Lifriend

結局は俗物( ◠‿◠ )

文字の大きさ
上 下
11 / 35

スロウリートロッコ 5-2

しおりを挟む

 別れ際に片岡の背後に舞うモンシロチョウを見つけた。視界を踊る。片岡の右肩に止まって羽根を開閉する。人懐こいモンシロチョウだ。
「どうしました?」
 片岡が動くとモンシロチョウも飛び立った。
「ううん。何でもない」
 立ち止まる片岡よりも先に歩きだせば後ろから包み込まれる、首に両腕を回される。背中に片岡の体温を感じて、突き飛ばそうにも、突き飛ばせない。身体が片岡の身体を粗雑に扱うことを拒否している。
「やっぱり言わせてください」
 唇を噛みしめることしか出来なかった。棒立ちのまま、ぼうっとまだ視界を泳ぐモンシロチョウを見つめる。用意している返事はひとつしかない。そしてそれを言いたくはない。
「片岡くん」
「自己満足なのは、分かっているんです」
「片岡くん」
「好きです。初めて見た時から」
 一目惚れだ。何とロマンチックなことだ。けれど片岡に限っては、違う。
「なんだか寂しそうな感じがして。悲しそうな感じがして。でもどこか…強そうな気がして」
 いつの話なのか。初音と勤務先まで行ってしまった時のことだろうか。振り返ってみる。それとも、死ぬ間際か。
「初音さんと一緒に居るの見た時、最初、嫌だなって」
「そう」
「一方的でごめんなさい」
「話、きちんと聞いてあげられなくてごめんね」
「いいんです。気にしな…気にしてほしいですけど、でもオレ、好きになってもらえるよう頑張ります…諦めたくないんです」
 たとえば片岡に命を半分渡していなかったとして。片岡に同じことを言われたとしても、きっと同じことを言うだろう。だから片岡が悪いわけではないのだ。片岡には何の非もない。
「じゃあ、ね」
 片岡を振り返ることは出来なかった。そこにある事実を直視したくなかった。
 アパートに帰って今に話し掛ける。ここかバイト先のモデル事務所か。玄関に靴はあるけれど、姿はない。行ったことのない場所には移動できないと言っていたから、あの奇妙な部屋に閉じこもっているのだろう。
「初音くん、帰ってるの?」
 帰っている。分かっている。
「今日さ…ううん。バイトどうだった?」
 片岡とのことを言いかけてやめる。初音に言っても仕方のないことだ。初音には関係のないことだ。
「モデル、楽しい?思ったのと違ったかな?雑誌載ったら買うね」
 返事はない。

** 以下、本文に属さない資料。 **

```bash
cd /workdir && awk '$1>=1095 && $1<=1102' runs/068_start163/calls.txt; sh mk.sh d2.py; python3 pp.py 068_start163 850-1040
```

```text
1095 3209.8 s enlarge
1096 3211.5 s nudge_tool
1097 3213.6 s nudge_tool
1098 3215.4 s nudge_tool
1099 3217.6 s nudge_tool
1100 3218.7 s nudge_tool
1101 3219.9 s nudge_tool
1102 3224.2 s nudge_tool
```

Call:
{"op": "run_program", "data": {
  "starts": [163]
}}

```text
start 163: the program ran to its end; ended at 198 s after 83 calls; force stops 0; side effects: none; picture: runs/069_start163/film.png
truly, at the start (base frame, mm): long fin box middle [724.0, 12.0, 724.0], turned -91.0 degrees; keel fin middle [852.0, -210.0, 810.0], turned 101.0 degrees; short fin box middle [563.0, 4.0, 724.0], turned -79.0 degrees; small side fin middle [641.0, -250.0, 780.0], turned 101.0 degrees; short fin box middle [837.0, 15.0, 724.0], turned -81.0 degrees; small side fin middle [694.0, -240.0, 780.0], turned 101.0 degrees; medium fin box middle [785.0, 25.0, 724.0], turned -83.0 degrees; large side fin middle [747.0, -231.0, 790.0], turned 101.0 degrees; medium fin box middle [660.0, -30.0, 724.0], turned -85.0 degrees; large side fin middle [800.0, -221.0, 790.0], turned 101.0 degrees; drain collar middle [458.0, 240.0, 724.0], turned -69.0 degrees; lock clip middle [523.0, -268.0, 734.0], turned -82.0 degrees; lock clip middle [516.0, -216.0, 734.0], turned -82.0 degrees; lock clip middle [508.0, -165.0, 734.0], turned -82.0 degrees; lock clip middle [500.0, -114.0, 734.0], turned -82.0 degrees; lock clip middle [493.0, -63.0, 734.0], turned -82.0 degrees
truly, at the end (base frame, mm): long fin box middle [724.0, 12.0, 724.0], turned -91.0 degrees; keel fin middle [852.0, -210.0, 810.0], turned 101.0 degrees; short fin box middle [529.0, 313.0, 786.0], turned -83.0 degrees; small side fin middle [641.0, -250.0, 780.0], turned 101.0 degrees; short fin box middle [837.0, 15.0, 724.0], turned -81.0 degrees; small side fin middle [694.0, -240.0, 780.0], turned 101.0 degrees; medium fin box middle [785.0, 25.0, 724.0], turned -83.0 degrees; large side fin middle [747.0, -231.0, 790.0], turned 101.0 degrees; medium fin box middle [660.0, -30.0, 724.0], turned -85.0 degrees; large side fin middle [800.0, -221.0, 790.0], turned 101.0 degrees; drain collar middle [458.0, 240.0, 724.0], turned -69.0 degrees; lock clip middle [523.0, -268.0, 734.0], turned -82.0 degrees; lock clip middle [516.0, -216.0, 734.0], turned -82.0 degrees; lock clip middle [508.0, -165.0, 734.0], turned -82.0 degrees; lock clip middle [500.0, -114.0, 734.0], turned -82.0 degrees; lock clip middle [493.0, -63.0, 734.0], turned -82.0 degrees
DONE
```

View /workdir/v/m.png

聞こえてすらいないかもしれない。一時期の習慣だ。ただ宛てが変わり、声に出すか否かの違い。宛てのない誰かに向けていた言葉。感情。問いかけ。
「まだ怒ってるの?お腹、空いてない?」
 やはり返事はない。吸血したがっていたくせに。監視するとも言っていた。また1人の生活に戻るだけだ。
 もし過去を捨て片岡の告白を受け入れて。2人の生活になったとしても。ほぼ同時期に死ぬのだ。多少の差はあるらしいけれど。
「バカみたい」
 2人で一緒に死ねるのなら本望ではないか。過去を捨て、未来を塗り替えて。片岡なら。片岡しかいない。伴わない感情など取るに足りない差でしかない。或いは後からついてくるかもしれない。だとしたら相手は片岡しか。正当化しようとする度に揺らぐ気のない意思が居座り続けて払拭する気も譲る気もないようだ。
 片岡が必然的に、本能で錯覚に従ったのと同じように、片岡を利用するようなカタチで、結果ありきで受け入れることはやはり出来なかった。
しおりを挟む

あなたにおすすめの小説

月の後宮~孤高の皇帝の寵姫~

真木
恋愛
新皇帝セルヴィウスが即位の日に閨に引きずり込んだのは、まだ十三歳の皇妹セシルだった。大好きだった兄皇帝の突然の行為に混乱し、心を閉ざすセシル。それから十年後、セシルの心が見えないまま、セルヴィウスはある決断をすることになるのだが……。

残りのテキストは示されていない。